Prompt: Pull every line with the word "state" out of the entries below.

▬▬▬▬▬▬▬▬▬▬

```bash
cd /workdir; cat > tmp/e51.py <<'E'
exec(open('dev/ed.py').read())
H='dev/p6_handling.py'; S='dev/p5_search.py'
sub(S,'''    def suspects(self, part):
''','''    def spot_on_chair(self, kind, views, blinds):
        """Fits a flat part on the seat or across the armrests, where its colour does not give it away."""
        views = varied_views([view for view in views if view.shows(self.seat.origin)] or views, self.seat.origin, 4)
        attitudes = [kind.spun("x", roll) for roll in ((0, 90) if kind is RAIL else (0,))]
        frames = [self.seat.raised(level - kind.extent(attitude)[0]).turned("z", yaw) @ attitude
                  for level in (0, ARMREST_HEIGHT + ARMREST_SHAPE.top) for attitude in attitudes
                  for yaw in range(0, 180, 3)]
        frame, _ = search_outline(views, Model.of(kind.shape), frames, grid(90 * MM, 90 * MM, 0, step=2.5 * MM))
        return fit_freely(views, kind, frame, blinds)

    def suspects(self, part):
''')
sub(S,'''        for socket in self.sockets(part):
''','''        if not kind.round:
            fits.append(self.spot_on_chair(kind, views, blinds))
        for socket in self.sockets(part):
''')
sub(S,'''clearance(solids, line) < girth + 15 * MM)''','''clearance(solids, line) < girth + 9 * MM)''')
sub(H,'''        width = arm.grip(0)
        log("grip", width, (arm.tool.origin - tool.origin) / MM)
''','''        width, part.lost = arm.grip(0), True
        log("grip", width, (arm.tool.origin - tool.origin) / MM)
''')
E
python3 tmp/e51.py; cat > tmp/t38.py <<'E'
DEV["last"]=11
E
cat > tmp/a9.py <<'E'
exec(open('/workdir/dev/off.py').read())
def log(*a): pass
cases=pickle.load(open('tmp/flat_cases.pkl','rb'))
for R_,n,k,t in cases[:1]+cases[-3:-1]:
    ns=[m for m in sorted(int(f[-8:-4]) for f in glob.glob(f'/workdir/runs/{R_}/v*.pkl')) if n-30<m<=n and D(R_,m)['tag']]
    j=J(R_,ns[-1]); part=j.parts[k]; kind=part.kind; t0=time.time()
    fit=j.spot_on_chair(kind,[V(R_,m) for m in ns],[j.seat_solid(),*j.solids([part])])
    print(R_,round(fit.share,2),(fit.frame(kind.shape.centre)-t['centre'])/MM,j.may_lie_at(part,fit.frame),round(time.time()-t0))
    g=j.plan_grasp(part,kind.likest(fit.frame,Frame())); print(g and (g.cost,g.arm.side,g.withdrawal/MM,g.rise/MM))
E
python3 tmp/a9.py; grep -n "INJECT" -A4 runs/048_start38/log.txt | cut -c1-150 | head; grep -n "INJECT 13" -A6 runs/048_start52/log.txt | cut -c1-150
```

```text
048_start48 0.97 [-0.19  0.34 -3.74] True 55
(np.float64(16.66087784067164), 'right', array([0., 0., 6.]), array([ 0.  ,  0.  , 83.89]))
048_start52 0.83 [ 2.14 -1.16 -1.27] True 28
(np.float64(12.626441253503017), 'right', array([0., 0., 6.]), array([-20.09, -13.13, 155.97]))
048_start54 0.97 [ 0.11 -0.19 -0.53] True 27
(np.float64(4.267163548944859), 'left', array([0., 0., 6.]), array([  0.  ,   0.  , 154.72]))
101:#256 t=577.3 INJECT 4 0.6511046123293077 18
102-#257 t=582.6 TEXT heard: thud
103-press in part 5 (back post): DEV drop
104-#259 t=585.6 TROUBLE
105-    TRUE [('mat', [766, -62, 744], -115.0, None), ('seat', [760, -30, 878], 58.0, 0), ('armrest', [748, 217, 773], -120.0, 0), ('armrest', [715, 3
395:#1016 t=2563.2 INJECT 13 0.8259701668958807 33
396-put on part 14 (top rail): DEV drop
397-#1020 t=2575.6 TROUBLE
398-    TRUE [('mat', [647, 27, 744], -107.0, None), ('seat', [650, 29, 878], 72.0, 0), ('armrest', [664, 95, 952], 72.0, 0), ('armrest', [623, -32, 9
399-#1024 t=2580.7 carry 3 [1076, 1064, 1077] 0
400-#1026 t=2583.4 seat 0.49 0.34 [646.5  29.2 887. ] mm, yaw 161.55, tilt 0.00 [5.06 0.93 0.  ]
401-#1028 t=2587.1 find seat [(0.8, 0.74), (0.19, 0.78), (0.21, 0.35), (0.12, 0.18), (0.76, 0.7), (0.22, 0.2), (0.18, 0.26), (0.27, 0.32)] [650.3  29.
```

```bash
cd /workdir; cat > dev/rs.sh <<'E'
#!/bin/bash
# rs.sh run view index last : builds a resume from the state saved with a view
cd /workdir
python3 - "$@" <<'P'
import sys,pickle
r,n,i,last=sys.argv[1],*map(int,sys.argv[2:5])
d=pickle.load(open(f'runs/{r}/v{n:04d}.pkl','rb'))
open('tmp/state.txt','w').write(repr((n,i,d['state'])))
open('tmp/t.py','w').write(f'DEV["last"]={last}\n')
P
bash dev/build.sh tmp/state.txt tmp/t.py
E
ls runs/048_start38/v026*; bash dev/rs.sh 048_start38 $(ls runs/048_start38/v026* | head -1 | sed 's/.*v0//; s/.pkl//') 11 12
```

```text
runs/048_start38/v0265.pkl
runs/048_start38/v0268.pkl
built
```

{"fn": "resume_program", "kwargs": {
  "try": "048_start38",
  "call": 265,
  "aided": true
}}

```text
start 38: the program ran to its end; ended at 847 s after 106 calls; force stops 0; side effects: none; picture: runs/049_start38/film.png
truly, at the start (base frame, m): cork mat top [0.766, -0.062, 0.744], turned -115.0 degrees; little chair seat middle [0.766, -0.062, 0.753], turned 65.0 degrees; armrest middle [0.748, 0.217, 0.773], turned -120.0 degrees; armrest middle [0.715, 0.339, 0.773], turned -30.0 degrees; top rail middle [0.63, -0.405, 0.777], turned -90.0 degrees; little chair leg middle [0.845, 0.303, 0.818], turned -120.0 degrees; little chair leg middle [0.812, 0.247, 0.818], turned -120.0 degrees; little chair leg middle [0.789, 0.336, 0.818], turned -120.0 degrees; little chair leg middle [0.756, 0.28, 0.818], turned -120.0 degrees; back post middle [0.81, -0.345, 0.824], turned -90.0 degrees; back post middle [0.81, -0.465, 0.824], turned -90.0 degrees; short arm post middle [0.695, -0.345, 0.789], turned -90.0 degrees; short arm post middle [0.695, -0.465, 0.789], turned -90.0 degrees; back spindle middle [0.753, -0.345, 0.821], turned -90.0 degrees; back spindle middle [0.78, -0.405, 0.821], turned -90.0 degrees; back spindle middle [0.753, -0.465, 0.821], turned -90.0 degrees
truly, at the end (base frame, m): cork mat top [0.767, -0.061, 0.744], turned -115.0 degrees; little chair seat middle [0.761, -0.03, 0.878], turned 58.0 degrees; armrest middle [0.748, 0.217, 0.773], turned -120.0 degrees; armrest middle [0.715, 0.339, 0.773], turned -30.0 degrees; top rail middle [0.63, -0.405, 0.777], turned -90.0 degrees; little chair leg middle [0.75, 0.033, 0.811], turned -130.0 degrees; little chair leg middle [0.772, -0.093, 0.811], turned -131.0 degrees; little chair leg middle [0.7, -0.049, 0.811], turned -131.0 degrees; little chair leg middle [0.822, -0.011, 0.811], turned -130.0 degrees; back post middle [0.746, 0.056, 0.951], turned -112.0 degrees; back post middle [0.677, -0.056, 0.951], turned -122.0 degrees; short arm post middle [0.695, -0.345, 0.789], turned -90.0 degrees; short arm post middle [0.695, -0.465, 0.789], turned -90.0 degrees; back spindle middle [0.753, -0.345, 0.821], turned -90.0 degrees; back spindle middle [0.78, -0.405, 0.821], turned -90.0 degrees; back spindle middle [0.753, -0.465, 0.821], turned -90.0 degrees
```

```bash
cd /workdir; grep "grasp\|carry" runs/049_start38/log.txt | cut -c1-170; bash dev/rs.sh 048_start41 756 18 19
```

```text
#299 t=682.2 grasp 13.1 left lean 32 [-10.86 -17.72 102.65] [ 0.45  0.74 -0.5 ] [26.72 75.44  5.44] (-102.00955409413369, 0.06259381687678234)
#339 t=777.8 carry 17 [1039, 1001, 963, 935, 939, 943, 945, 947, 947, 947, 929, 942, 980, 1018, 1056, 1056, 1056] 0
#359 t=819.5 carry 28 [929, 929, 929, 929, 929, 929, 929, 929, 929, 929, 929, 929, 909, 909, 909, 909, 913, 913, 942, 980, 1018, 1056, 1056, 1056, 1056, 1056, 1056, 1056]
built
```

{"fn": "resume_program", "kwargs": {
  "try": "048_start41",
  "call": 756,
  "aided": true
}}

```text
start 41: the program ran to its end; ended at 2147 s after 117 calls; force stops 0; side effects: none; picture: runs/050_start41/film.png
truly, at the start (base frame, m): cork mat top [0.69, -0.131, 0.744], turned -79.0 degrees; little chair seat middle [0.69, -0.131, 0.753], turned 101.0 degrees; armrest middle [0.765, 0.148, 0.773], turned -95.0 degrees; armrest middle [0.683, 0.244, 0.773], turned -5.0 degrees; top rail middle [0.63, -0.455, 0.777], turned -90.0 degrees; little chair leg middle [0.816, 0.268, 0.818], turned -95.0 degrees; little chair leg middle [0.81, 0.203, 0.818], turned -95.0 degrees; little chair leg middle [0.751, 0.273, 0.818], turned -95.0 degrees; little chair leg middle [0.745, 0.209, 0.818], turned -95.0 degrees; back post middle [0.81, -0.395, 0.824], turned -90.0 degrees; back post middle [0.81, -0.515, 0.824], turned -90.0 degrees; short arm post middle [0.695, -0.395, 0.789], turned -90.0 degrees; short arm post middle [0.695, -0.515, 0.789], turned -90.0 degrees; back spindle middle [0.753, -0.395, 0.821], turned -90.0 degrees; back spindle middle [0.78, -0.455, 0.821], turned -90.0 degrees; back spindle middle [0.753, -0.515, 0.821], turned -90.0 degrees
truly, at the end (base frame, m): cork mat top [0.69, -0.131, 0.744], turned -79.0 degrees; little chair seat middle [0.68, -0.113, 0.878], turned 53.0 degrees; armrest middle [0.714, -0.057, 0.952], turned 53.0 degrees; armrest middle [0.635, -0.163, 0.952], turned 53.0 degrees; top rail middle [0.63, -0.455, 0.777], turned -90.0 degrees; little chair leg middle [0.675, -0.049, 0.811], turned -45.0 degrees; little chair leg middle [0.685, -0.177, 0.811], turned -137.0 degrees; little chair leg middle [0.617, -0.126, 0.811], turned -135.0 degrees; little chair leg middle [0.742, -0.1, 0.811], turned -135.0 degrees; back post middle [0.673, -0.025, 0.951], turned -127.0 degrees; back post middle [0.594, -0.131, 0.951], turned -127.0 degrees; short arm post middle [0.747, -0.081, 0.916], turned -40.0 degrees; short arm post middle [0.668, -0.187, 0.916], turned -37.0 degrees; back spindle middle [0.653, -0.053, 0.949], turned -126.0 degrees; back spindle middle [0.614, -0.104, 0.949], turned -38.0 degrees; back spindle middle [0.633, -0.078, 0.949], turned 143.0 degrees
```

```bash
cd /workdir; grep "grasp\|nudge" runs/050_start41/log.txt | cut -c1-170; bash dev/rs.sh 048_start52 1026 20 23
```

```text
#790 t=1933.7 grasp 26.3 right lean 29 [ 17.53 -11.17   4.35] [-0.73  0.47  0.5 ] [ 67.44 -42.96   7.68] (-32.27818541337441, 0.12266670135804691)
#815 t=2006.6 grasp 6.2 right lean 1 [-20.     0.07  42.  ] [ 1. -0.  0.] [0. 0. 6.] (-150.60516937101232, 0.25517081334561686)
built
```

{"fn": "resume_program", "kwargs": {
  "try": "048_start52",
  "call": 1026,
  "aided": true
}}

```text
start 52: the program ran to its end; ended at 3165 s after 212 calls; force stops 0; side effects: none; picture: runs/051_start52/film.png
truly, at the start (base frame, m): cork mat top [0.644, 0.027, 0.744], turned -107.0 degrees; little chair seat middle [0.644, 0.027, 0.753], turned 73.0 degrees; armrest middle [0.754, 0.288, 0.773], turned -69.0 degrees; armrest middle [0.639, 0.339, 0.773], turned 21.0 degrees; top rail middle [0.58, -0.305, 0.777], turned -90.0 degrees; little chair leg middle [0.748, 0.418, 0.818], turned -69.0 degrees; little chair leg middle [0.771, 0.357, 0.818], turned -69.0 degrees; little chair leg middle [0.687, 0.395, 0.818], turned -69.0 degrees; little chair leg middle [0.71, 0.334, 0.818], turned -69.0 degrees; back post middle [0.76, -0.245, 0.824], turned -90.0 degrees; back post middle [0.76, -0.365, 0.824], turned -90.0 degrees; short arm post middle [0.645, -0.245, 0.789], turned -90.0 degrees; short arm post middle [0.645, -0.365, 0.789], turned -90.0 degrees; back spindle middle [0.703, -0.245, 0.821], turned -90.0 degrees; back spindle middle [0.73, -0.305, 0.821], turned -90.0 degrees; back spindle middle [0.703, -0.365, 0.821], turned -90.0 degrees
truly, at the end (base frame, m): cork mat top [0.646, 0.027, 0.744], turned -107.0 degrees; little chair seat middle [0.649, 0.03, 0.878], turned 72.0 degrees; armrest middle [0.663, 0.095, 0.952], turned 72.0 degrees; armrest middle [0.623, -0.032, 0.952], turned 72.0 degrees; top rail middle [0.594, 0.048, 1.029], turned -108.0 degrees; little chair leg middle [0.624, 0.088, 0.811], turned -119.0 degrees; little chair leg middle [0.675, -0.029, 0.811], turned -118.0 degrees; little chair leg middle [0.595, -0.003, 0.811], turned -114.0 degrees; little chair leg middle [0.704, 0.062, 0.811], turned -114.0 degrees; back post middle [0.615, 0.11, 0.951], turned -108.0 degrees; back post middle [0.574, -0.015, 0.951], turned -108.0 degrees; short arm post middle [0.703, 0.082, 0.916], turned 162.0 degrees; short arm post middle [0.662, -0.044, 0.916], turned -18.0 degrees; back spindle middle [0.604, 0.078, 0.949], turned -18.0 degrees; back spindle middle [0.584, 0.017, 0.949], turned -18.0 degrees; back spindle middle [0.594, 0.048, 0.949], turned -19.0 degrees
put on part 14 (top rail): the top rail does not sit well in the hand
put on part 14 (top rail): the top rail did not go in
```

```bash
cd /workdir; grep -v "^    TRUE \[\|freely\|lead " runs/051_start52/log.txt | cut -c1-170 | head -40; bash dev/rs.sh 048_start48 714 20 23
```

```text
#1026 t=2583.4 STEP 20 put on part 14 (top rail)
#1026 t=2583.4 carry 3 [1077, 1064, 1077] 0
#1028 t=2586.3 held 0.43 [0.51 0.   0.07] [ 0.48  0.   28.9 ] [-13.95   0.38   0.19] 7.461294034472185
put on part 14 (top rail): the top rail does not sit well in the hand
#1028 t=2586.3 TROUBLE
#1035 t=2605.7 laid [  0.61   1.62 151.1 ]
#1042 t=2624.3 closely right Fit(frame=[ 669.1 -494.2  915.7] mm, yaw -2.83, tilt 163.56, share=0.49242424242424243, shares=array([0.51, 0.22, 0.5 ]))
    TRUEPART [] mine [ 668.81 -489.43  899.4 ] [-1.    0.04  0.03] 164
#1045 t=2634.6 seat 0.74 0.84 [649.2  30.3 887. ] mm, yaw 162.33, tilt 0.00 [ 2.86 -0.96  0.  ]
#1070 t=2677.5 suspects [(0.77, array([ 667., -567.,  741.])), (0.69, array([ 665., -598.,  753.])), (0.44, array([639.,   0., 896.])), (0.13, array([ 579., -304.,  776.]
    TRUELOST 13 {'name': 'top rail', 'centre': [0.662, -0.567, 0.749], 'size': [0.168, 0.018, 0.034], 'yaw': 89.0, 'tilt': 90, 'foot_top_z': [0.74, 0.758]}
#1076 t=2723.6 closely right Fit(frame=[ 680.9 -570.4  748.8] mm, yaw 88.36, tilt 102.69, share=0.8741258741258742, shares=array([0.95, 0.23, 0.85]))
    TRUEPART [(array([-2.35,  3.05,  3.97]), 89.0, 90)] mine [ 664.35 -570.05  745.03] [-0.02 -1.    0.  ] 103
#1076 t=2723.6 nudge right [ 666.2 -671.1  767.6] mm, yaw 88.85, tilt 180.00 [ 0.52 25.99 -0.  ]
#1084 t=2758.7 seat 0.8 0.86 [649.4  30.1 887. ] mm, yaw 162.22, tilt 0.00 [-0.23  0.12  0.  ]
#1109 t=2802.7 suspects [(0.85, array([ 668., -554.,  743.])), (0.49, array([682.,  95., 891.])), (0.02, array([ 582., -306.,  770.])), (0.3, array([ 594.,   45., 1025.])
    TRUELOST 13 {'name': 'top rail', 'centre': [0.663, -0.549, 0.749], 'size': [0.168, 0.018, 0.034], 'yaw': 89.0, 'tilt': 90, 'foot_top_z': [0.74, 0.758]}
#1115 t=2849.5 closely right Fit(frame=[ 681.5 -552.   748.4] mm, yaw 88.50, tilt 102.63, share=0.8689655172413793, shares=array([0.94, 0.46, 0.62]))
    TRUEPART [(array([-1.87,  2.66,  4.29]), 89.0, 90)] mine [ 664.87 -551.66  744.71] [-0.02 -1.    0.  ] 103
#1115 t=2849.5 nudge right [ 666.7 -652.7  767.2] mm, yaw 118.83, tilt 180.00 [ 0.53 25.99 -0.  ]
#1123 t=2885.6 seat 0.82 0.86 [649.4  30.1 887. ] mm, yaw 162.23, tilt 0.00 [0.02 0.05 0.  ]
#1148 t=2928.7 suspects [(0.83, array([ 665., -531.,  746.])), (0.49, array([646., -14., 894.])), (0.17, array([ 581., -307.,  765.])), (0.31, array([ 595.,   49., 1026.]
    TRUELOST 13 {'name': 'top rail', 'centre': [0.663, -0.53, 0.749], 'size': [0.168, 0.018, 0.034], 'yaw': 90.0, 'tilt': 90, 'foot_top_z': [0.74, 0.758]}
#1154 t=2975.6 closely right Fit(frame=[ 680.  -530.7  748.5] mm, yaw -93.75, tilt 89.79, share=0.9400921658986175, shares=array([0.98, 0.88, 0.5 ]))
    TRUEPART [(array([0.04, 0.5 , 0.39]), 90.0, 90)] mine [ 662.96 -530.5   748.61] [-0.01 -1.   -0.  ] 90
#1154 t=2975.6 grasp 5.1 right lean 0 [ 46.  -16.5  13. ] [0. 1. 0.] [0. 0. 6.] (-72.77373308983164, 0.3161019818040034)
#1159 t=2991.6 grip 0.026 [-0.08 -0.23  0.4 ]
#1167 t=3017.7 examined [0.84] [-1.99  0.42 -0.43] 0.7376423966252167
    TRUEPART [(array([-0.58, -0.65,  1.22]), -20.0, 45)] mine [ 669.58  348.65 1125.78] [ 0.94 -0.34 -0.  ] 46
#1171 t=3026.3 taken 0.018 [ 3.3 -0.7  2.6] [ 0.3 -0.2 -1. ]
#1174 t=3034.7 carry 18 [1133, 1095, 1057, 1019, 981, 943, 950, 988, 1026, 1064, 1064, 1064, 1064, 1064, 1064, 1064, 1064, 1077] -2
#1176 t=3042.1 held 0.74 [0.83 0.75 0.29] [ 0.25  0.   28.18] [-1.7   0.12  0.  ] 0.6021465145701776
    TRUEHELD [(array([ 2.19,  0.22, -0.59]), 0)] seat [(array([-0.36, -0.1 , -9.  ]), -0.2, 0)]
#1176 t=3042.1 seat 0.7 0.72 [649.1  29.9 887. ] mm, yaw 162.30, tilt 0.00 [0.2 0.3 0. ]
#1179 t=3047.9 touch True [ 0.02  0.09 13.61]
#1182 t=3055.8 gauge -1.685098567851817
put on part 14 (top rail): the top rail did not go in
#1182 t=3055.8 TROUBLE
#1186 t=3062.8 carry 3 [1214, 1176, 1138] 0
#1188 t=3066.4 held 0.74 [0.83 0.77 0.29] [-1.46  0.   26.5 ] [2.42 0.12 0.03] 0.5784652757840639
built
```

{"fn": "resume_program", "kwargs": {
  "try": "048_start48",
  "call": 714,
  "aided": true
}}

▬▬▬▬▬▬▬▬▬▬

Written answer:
# rs.sh run view index last : builds a resume from the state saved with a view
open('tmp/state.txt','w').write(repr((n,i,d['state'])))
bash dev/build.sh tmp/state.txt tmp/t.py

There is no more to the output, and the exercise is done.